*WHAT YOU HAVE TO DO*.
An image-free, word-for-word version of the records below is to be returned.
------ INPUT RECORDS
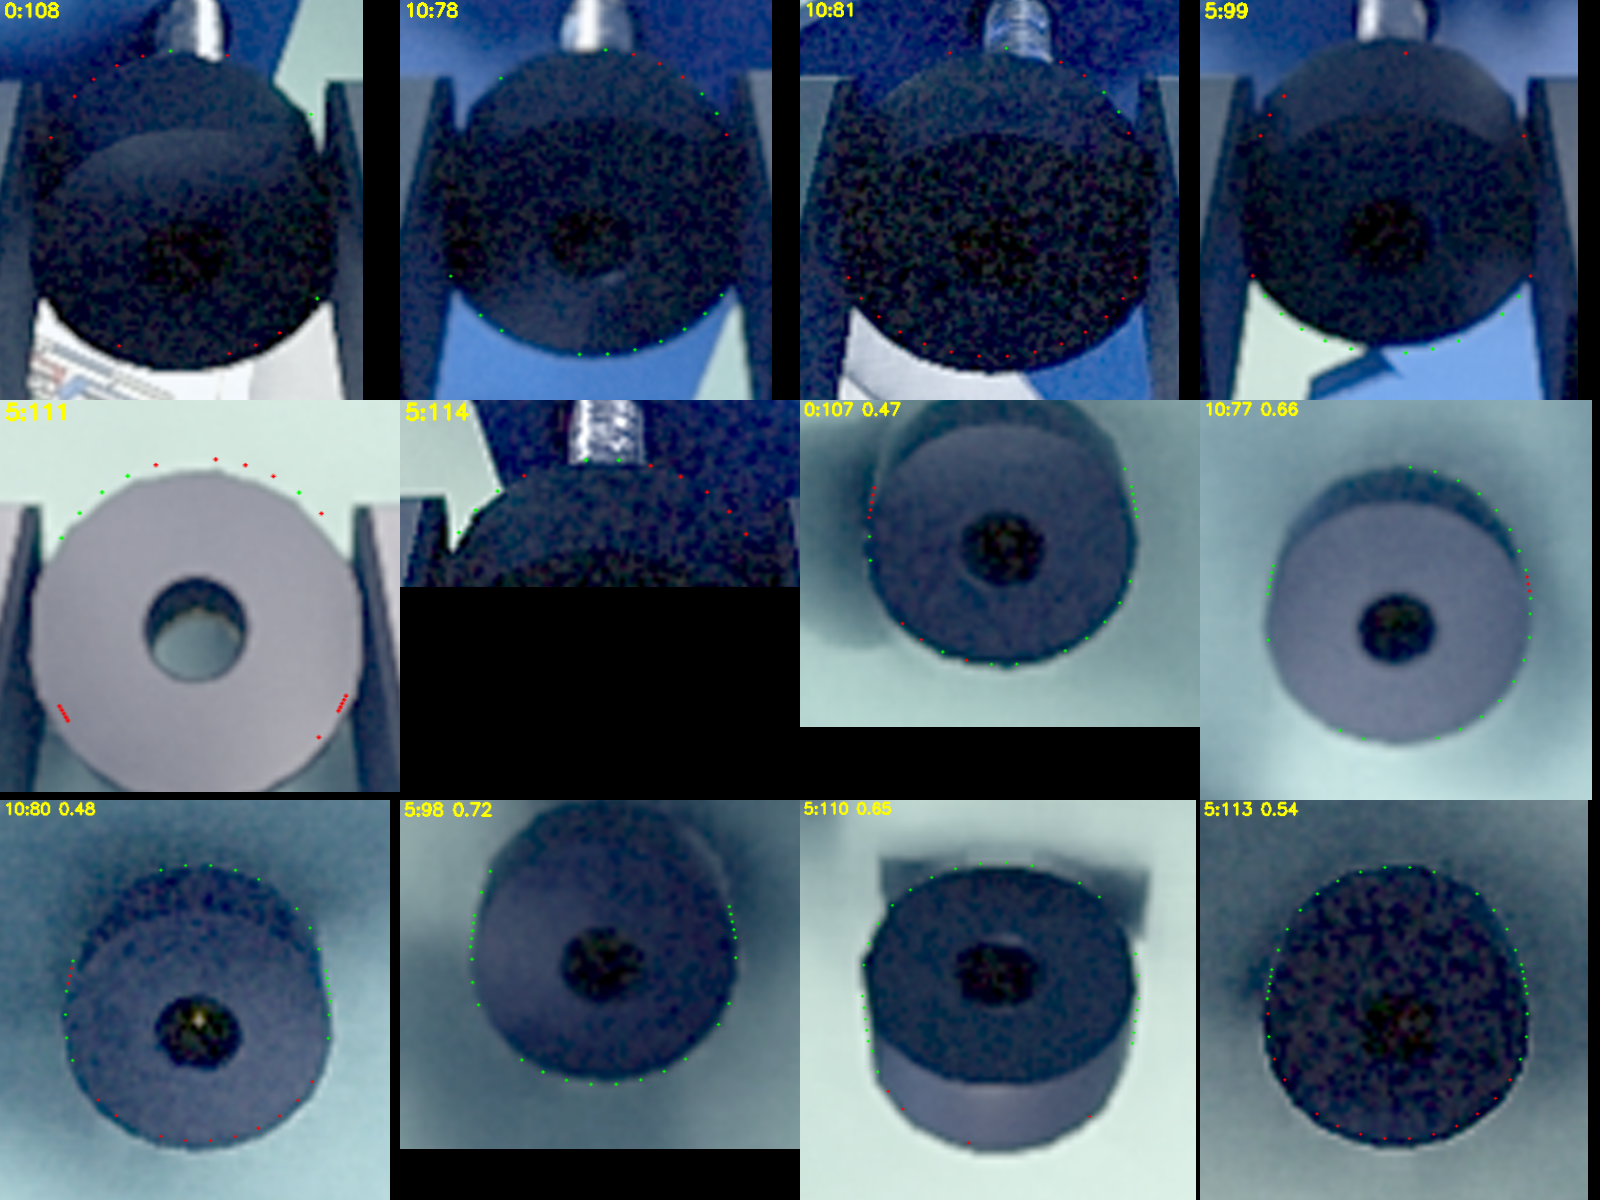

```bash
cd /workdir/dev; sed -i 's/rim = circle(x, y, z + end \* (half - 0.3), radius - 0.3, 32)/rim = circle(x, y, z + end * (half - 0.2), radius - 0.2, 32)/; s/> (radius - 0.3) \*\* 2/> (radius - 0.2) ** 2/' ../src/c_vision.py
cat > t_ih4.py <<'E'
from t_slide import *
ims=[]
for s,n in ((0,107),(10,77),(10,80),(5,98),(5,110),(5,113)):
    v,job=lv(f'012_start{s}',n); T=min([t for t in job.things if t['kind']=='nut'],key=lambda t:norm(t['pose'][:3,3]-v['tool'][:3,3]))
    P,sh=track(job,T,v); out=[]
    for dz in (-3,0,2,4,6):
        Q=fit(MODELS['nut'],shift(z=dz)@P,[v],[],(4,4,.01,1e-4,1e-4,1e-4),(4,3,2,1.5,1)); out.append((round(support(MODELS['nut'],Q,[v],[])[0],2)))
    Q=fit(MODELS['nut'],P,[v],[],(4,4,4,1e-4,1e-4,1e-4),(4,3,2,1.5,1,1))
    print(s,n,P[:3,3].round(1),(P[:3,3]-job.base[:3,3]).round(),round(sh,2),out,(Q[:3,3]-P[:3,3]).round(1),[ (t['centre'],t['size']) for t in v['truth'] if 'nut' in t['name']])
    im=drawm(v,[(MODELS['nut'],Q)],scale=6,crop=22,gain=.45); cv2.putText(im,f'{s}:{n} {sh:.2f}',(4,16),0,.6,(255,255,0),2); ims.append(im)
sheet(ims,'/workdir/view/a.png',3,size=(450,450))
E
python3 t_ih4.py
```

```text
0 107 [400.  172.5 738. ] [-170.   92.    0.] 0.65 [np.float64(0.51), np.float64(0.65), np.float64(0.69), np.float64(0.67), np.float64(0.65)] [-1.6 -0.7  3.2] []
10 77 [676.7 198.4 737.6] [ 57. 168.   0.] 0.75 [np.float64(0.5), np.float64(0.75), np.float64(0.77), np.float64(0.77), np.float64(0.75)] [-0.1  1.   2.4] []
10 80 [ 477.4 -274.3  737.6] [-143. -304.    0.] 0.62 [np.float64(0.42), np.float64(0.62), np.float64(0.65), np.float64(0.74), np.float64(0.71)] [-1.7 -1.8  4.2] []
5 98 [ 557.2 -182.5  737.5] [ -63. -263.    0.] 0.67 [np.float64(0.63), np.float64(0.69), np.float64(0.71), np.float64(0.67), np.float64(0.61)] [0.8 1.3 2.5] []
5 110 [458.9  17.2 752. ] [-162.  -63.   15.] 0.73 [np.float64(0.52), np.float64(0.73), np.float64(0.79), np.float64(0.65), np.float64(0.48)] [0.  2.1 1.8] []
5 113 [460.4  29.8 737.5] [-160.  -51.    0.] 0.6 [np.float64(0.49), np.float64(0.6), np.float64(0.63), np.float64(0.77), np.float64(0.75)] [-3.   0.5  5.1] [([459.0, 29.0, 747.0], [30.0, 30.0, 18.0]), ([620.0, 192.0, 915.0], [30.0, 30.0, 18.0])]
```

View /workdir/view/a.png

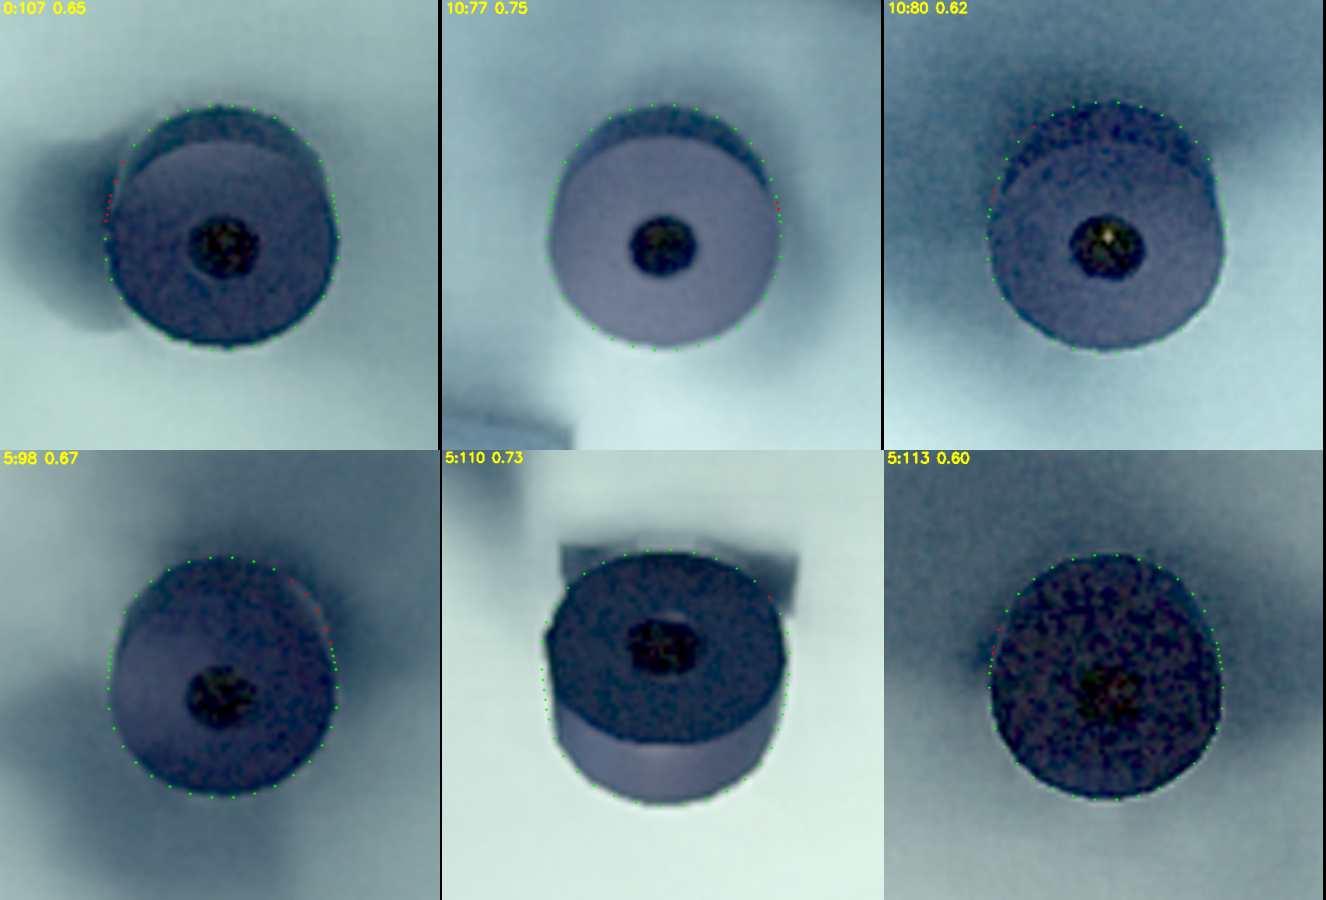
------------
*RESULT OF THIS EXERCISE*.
```bash
cd /workdir/dev; sed -i 's/rim = circle(x, y, z + end \* (half - 0.3), radius - 0.3, 32)/rim = circle(x, y, z + end * (half - 0.2), radius - 0.2, 32)/; s/> (radius - 0.3) \*\* 2/> (radius - 0.2) ** 2/' ../src/c_vision.py
cat > t_ih4.py <<'E'
from t_slide import *
ims=[]
for s,n in ((0,107),(10,77),(10,80),(5,98),(5,110),(5,113)):
    v,job=lv(f'012_start{s}',n); T=min([t for t in job.things if t['kind']=='nut'],key=lambda t:norm(t['pose'][:3,3]-v['tool'][:3,3]))
    P,sh=track(job,T,v); out=[]
    for dz in (-3,0,2,4,6):
        Q=fit(MODELS['nut'],shift(z=dz)@P,[v],[],(4,4,.01,1e-4,1e-4,1e-4),(4,3,2,1.5,1)); out.append((round(support(MODELS['nut'],Q,[v],[])[0],2)))
    Q=fit(MODELS['nut'],P,[v],[],(4,4,4,1e-4,1e-4,1e-4),(4,3,2,1.5,1,1))
    print(s,n,P[:3,3].round(1),(P[:3,3]-job.base[:3,3]).round(),round(sh,2),out,(Q[:3,3]-P[:3,3]).round(1),[ (t['centre'],t['size']) for t in v['truth'] if 'nut' in t['name']])
    im=drawm(v,[(MODELS['nut'],Q)],scale=6,crop=22,gain=.45); cv2.putText(im,f'{s}:{n} {sh:.2f}',(4,16),0,.6,(255,255,0),2); ims.append(im)
sheet(ims,'/workdir/view/a.png',3,size=(450,450))
E
python3 t_ih4.py
```

```text
0 107 [400.  172.5 738. ] [-170.   92.    0.] 0.65 [np.float64(0.51), np.float64(0.65), np.float64(0.69), np.float64(0.67), np.float64(0.65)] [-1.6 -0.7  3.2] []
10 77 [676.7 198.4 737.6] [ 57. 168.   0.] 0.75 [np.float64(0.5), np.float64(0.75), np.float64(0.77), np.float64(0.77), np.float64(0.75)] [-0.1  1.   2.4] []
10 80 [ 477.4 -274.3  737.6] [-143. -304.    0.] 0.62 [np.float64(0.42), np.float64(0.62), np.float64(0.65), np.float64(0.74), np.float64(0.71)] [-1.7 -1.8  4.2] []
5 98 [ 557.2 -182.5  737.5] [ -63. -263.    0.] 0.67 [np.float64(0.63), np.float64(0.69), np.float64(0.71), np.float64(0.67), np.float64(0.61)] [0.8 1.3 2.5] []
5 110 [458.9  17.2 752. ] [-162.  -63.   15.] 0.73 [np.float64(0.52), np.float64(0.73), np.float64(0.79), np.float64(0.65), np.float64(0.48)] [0.  2.1 1.8] []
5 113 [460.4  29.8 737.5] [-160.  -51.    0.] 0.6 [np.float64(0.49), np.float64(0.6), np.float64(0.63), np.float64(0.77), np.float64(0.75)] [-3.   0.5  5.1] [([459.0, 29.0, 747.0], [30.0, 30.0, 18.0]), ([620.0, 192.0, 915.0], [30.0, 30.0, 18.0])]
```

View /workdir/view/a.png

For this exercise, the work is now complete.